Am letzten Novembertag zeigt sich der Vollmond von seiner ganzen Pracht – doch nicht alle freut das. Hartnäckig hält sich die Vermutung, dass der Erdtrabant Einfluss auf unseren Schlaf hat. Ein Experte erklärt das Phänomen.

Digital Desk: Jonas Schöll (jo)

Stuttgart - Bei Vollmond schläft man schlechter – das ist wohl die populärste Annahme, wenn es um den Einfluss des Erdtrabanten auf den Menschen geht. Wenn etwas dran ist an diesem Mythos über den Mond, dann dürften auch einige Stuttgarter in der Nacht auf Montag schlaflos im Bett gelegen haben. Denn am letzten Novembertag zeigte sich die blassgelbe Kugel in voller Pracht am Nachthimmel.

 

Sorgt der Mond für schlaflose Nächte?

Für die These, dass uns der Mond Schlaf raubt, gibt es keinerlei wissenschaftlichen Belege, wie Schlafforscher Hans-Günter Weeß erklärt. „Es gibt keinen Zusammenhang zwischen Schlaflosigkeit und dem Vollmond“, sagt der Leiter des Interdisziplinären Schlafzentrums im pfälzischen Klingenmünster.
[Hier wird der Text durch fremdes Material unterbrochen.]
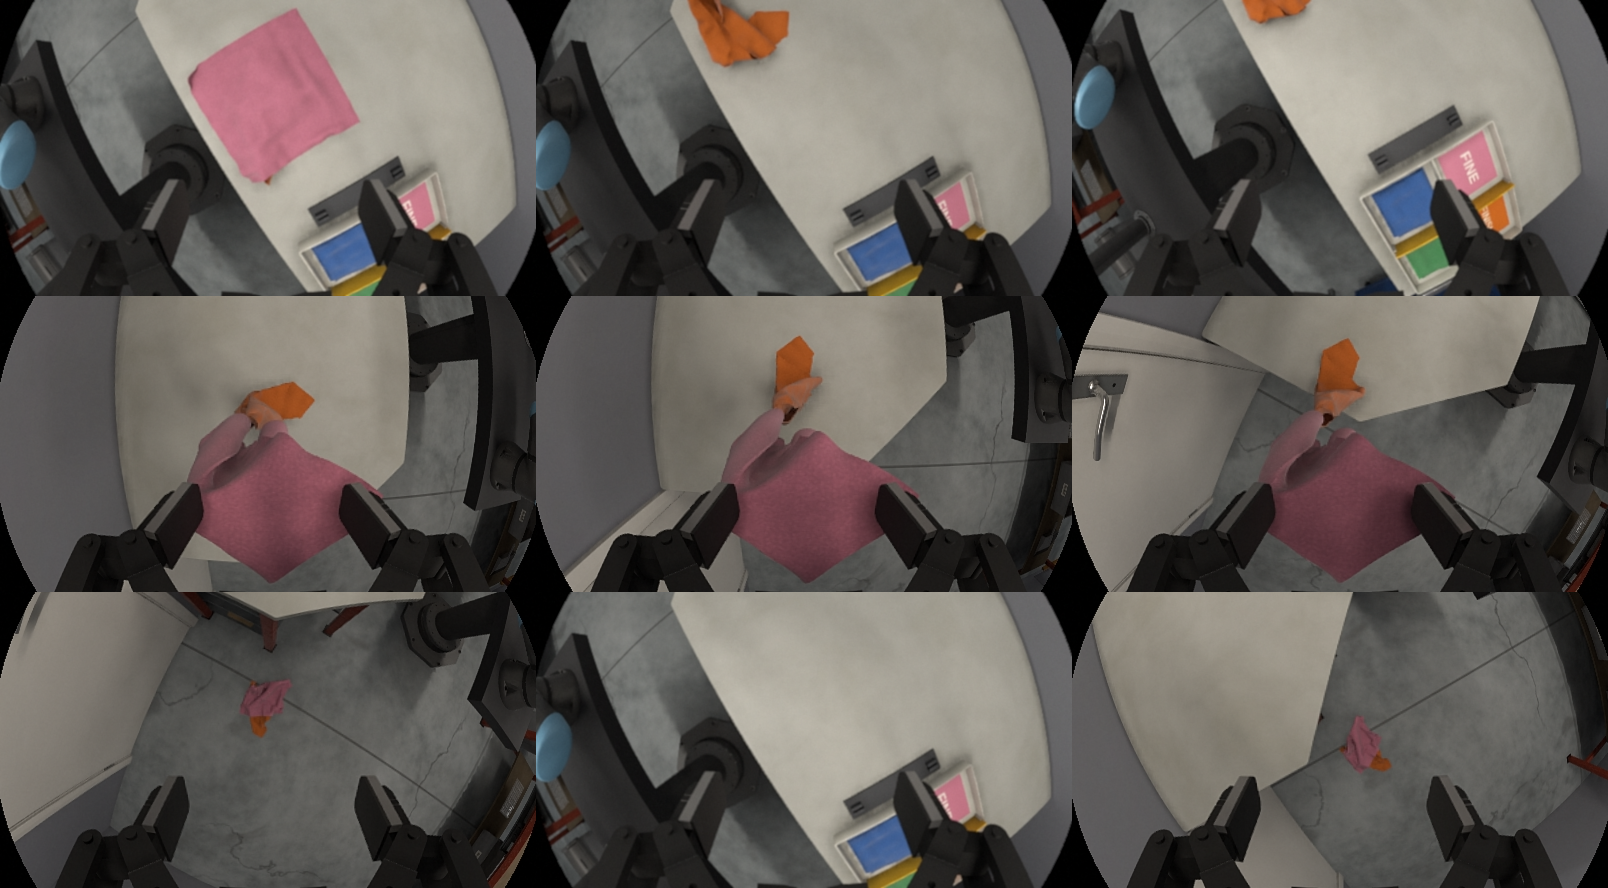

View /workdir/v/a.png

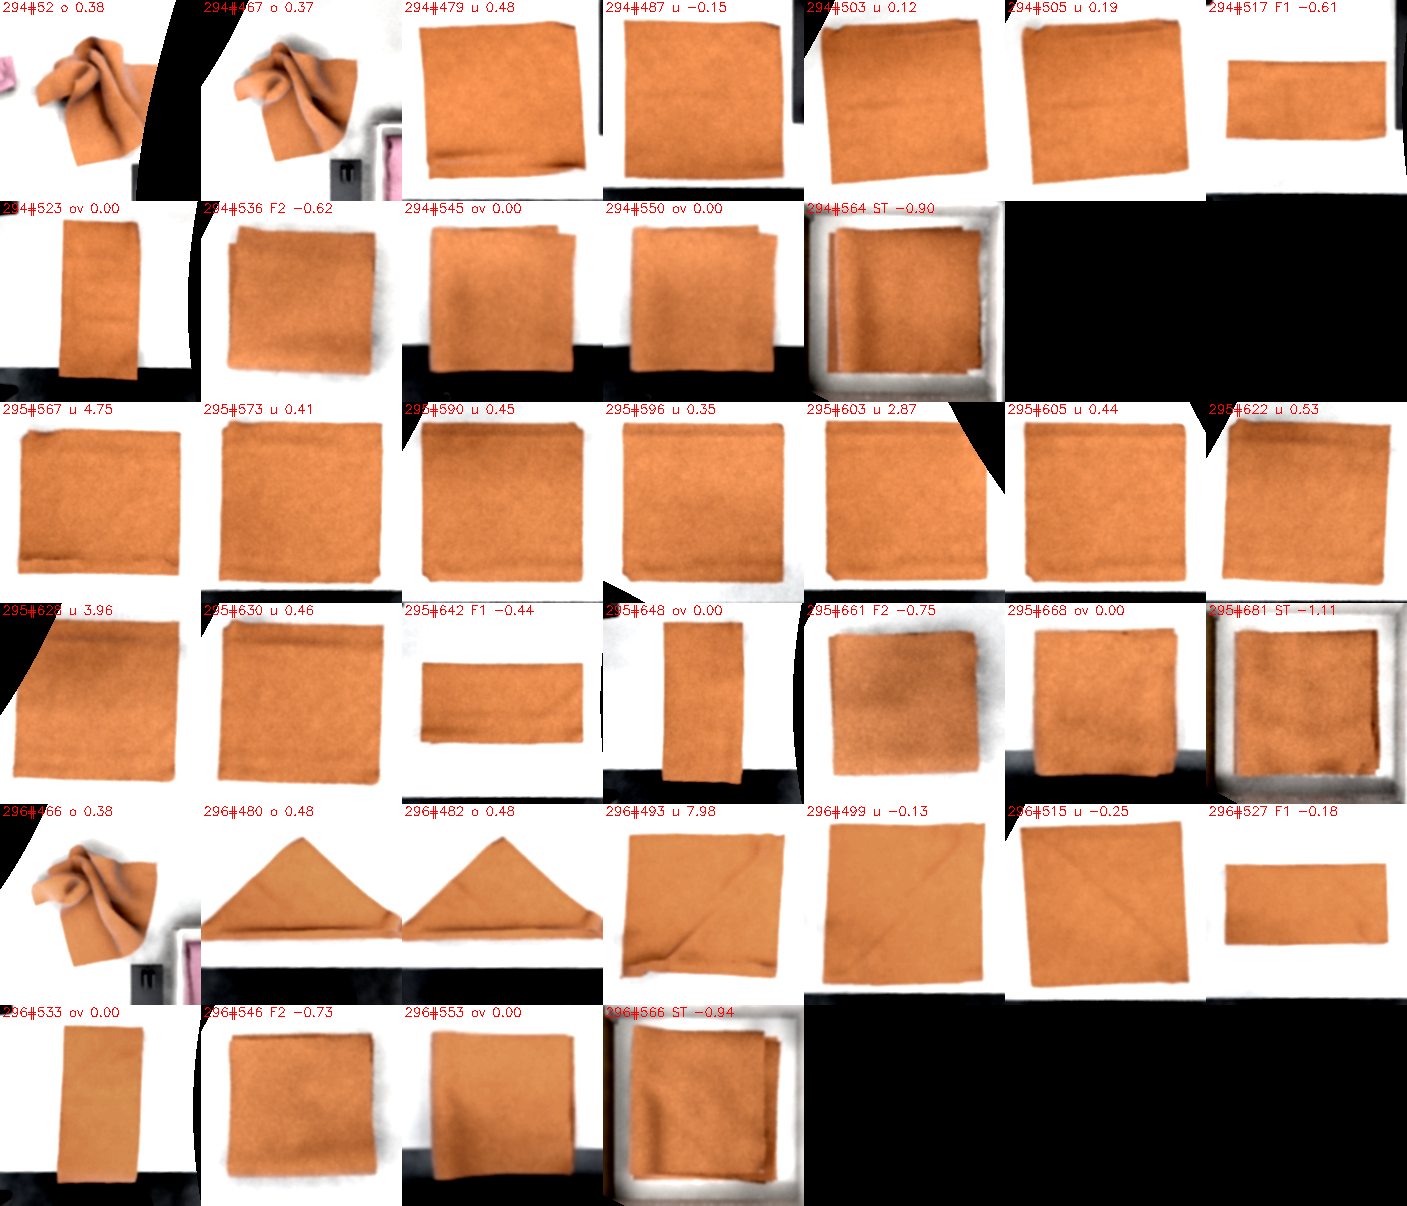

Dennoch hielten besonders Menschen, die ohnehin einen schlechten Schlaf haben, hartnäckig an dieser Vermutung fest, wie Weeß aus der Praxis weiß. Der Experte erklärt dies mit dem Phänomen der selektiven Wahrnehmung. Das heißt: Der Vollmond stellt sich für die Betroffenen als augenscheinliche Ursache für die Schlafstörung dar.

Ein weiterer Grund sei das psychologische Erklärmodell der selbsterfüllenden Prophezeiung. Demnach stellen sich einige Menschen in Vollmondphasen bereits auf einen schlechten Schlaf ein – und liegen dann so angespannt im Bett, dass sie kein Auge zumachen könnten.

Studien geben Mondgeplagten nicht Recht

In seinem Buch „Schlaf bewirkt Wunder“ gibt der Experte Tipps für ruhige Nächte. Im Falle der Mondgeplagten setzt der Schlafforscher auf die Erkenntnis: „Da hilft nur die Ratio. Die Menschen müssen verstehen, dass die schlaflosen Nächte bei Vollmond nur ein Phänomen sind“.

Einige Studien untermauern die Aussagen des Schlafforschers. So hatten Schweizer Wissenschaftler im Jahr 2013 nach der Analyse von Daten aus einer Schlafstudie berichtet, dass Menschen um Vollmond herum unter anderem etwa fünf Minuten später einschlafen und insgesamt etwa 20 Minuten weniger schlafen. Die Datenanalyse war rückblickend erfolgt – der Einfluss des Mondes hatte bei der Erhebung der Daten keine Rolle gespielt. Zudem waren die Lichtverhältnisse im Labor genau gesteuert worden. Die Forscher sahen ihre Ergebnisse daher als „ersten verlässlichen Beweis, dass der Mondrhythmus die Schlafstruktur des Menschen beeinflussen kann“.

Vermutung hält sich hartnäckig

Andere Wissenschaftler, unter anderem vom Max-Planck-Institut für Psychiatrie in München, konnten das Ergebnis der kleinen Studie mit gut 30 Teilnehmern allerdings nicht bestätigen. Sie hatten ebenfalls rückblickend Schlafdaten von mehr als 1200 Teilnehmern aus mehr als 2000 Nächten ausgewertet und keinen Zusammenhang mit dem Mondzyklus gefunden. Sie stießen allerdings auf Hinweise darauf, dass vor allem bei Neuanalysen älterer Daten positive Studien veröffentlicht werden, während solche mit negativem Ergebnis in der Schublade verschwinden – eine mögliche Erklärung dafür, dass sich die Vermutung so hartnäckig hält.

Die Schlaflosigkeit in Vollmondnächten bleibt also nach vorläufigem Ergebnis eher subjektive Wahrnehmung als wissenschaftliche Erkenntnis.